Lalu otonomi daerah memperparah keadaan. Sadar bahwa Pemda nggak punya cukup pegawai sipil yang kompeten buat jadi kepala kantor, maka Pemda nuntut para pegawai yang masih S1 buat sekolah S2 dan minta pegawai lulusan D3 buat sekolah S1 lagi. Makin rendah tingkat pendidikannya, makin besar kemungkinan sang pegawai negeri sipil buat dilempar ke daerah terpencil yang miskin listrik. Siapa mau toh?
Maka pegawai-pegawai yang panik, pun rame-rame cari sekolah lagi. Sialnya, kampus negeri nggak punya cukup bangku buat mereka semua.

Maka kebutuhan akan gelar pun jadi lahan bisnis baru. Kampus-kampus dengan akreditasi kacangan pun mulai jualan gelar. Mereka membayari orang buat jadi dosen terbang, dan mengeruk keuntungan dari pegawai-pegawai negeri sipil malang yang haus gelar S1 dan S2. Di Palangka, Anda bisa nemu sekolah tinggi yang jurusannya cuma kuliah tiap weekend, dan kuliahnya diadakan di ruangan yang bayaran kontrakannya Rp 1 juta/bulan.
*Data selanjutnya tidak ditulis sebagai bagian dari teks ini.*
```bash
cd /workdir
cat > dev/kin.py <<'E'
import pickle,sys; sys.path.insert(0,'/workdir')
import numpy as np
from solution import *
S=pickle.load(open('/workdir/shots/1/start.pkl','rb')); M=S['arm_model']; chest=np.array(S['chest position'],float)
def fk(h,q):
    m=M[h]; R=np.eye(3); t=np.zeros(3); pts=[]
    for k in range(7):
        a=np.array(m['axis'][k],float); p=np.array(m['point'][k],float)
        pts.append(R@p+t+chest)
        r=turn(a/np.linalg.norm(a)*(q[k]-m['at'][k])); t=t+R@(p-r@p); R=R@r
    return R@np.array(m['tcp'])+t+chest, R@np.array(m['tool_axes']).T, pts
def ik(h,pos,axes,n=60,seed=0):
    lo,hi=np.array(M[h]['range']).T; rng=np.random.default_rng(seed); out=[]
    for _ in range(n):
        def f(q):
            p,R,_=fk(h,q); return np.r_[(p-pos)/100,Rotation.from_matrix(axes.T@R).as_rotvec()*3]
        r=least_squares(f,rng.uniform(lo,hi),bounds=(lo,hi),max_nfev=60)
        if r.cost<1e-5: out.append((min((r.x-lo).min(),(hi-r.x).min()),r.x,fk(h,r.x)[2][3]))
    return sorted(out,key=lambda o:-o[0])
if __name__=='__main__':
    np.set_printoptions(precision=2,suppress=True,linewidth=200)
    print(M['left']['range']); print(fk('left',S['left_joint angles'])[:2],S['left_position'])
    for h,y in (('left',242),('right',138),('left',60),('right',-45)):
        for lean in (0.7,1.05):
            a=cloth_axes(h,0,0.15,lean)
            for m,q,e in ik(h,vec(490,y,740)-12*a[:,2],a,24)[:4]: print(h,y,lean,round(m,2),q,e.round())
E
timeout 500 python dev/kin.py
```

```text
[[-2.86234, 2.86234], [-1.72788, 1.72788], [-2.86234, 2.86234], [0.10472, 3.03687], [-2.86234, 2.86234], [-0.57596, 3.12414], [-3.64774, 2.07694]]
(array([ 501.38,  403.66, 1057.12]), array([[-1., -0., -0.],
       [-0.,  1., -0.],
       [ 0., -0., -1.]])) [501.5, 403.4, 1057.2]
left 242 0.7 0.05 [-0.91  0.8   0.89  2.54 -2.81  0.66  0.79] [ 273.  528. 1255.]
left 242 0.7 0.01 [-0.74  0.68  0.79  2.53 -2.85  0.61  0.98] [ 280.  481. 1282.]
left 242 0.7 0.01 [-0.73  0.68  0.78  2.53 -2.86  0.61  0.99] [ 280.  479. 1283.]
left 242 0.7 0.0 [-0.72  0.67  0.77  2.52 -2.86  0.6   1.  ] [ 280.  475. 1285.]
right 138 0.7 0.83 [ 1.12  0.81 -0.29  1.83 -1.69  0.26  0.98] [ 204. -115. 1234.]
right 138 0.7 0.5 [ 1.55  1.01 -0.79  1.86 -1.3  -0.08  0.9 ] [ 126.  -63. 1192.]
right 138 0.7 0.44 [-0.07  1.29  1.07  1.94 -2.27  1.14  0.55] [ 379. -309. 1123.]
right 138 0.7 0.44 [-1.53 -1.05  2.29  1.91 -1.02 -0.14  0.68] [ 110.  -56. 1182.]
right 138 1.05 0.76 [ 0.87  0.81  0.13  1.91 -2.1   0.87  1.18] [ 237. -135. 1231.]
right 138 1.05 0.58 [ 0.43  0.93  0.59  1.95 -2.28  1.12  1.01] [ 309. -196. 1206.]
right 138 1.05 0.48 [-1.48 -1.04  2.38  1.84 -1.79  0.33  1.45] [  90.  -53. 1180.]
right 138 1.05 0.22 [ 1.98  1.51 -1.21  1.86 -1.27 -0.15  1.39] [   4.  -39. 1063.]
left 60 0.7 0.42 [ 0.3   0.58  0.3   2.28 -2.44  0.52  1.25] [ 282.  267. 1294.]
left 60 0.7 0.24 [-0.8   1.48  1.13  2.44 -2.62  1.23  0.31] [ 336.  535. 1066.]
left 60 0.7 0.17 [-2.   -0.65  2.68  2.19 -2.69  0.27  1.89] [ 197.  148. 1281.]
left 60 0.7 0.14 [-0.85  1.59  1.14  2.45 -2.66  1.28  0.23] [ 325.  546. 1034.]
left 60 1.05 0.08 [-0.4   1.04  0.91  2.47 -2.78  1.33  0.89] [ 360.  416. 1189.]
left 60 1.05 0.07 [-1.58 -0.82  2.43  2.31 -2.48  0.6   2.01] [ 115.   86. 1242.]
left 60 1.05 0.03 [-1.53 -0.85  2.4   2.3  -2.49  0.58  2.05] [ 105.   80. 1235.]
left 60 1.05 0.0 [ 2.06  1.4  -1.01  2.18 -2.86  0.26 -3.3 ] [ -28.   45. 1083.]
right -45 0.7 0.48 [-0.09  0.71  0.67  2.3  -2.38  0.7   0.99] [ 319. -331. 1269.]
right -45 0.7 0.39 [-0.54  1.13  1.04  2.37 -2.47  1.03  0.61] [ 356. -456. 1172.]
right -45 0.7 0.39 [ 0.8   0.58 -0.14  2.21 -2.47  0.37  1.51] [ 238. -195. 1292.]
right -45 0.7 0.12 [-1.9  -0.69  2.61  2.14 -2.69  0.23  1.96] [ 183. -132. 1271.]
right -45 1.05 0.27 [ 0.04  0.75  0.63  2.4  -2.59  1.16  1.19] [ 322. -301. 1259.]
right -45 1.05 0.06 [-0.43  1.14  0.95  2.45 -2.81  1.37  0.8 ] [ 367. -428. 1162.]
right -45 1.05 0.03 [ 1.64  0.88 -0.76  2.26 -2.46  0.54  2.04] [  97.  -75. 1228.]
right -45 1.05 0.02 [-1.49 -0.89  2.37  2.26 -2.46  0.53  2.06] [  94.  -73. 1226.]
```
Akhirnya, siapa sih yang peduli dengan output pendidikan? Kalo Anda mau daftar atau promosi jadi pegawai negeri sipil di daerah yang kepepet sumber daya manusia, Anda nggak akan ditanya IPK kok. Cukup jawab Anda ini S1 atau S2 doang, atau D3 aja. Latar pendidikan nggak sesuai bidang kerjanya pun nggak problem. Di Kalimantan, sarjana pariwisata pun bisa jadi Kepala Dinas Kesehatan.

Gw ngeri, ngeri dengan pendidikan a la master-master dogol ini. Sekolah bukan lagi buat meningkatkan wawasan dan cara berpikir, tapi tujuan akhirnya cuma buat kejar penghasilan lebih banyak.